Today’s coronavirus news: Beijing district shuts gyms and cinemas to halt COVID-19 spread


The latest coronavirus news from Canada and around the world Saturday. This file will be updated throughout the day. Web links to longer stories if available.

8 a.m.: It’s tempting to look at the job market in Canada right now and claim victory for everyone, including working moms, writes Heather Scoffield.

Unemployment is at a record low, the proportion of women in their prime working years participating in the labor force is higher than ever beforeand even Indigenous women off reserve are making notable gains.

But to claim victory would be to ignore the lesson driven home by the leaked draft of a US Supreme Court ruling that is poised to walk back abortion rights in that country, and is spooking us here in Canada.

Backsliding is a real risk when it comes to women’s progress, and the trends beneath the job-market headlines show us why.
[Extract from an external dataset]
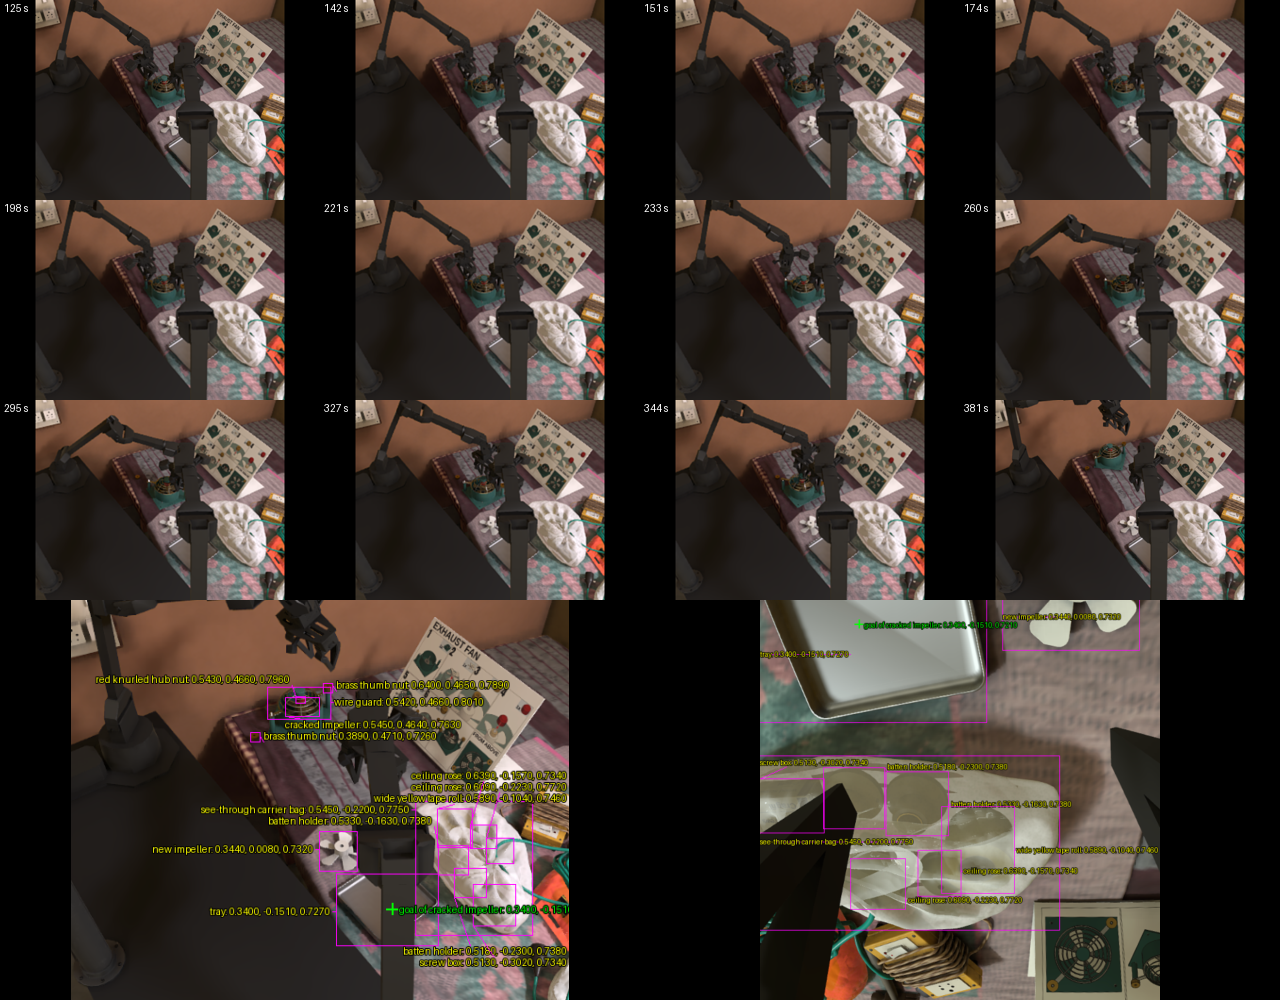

The fear was that women would never recover from the pandemic recession. When COVID-19 prompted governments to tell most of us to work at home and shut down public-facing services, women took a huge hit. Low-wage women and racialized women took an extra-huge hit. And working parents reeled with home schooling, the on-again-off-again virtual classes, and trying to hold down jobs at the same time. Women’s participation in the workforce seriously eroded as they tried to juggle illness, children, working from home and an unpredictable economy.

Now, after a roller coaster of massive job losses followed by massive gains and back again, the workforce seems to be having more like normal, essentially unchanged in April compared to March.

Read Heather Scoffield’s full column here.

7 am: When Christopher DiRaddo’s second book was published last year during the COVID-19 pandemic, the Montreal author was disappointed he wouldn’t be able to mark the achievement with a glitzy in-person book launch.

Instead, he got creative. In addition to a virtual launch, he and his partner created special gift bags that included a signed copy of his book “The Family Way,” and drove all around the Montreal area delivering them to customers in person.

“In a weird way, it was almost like a reimagining of what a book launch could be,” he said in a recent phone interview.

As in-person literary events summarize, authors like DiRaddo say the creative marketing solutions learned during lockdowns, as well as a pandemic-spurred rise in reading, give them hope for the future of their industry.

Several authors and publishers interviewed by The Canadian Press said the pandemic was hard on brick-and-mortar stores, which had to contend with weeks or months of forced closures, capacity limits and cancellations of book launches and meet-and-greets.

5:45 a.m.: A key district in China’s capital has ordered some businesses providing non-essential services such as gyms and movie theaters to close to prevent the spread of COVID infections after President Xi Jinping reaffirmed his stringent COVID Zero policy.

Beijing’s eastern Chaoyang district, home to embassies and offices of multinationals including Apple Inc. and Alibaba Group Holding Ltd., ordered companies “providing services other than those supporting residents’ livelihoods” to be closed until further notice, an official said at a briefing on Friday evening.

Businesses ordered closed include karaoke bars, internet cafes, museums and art galleries, said Yang Beibei, deputy director of Chaoyang district. New rounds of mass COVID tests were announced on Friday after the municipal government locked down some residential areas and subway stops in the city.

In the 24 hours ending 3 pm Saturday, Beijing added 78 new cases. Nationwide, 4,620 local infections were reported, most from Shanghai, the National Health Commission said, while 13 people died.

The city of Shanghai announced Saturday it would postpone entrance examinations for colleges and high schools until July, citing infection risk, while some of the city’s biggest manufacturers have said they are trying to restart plants.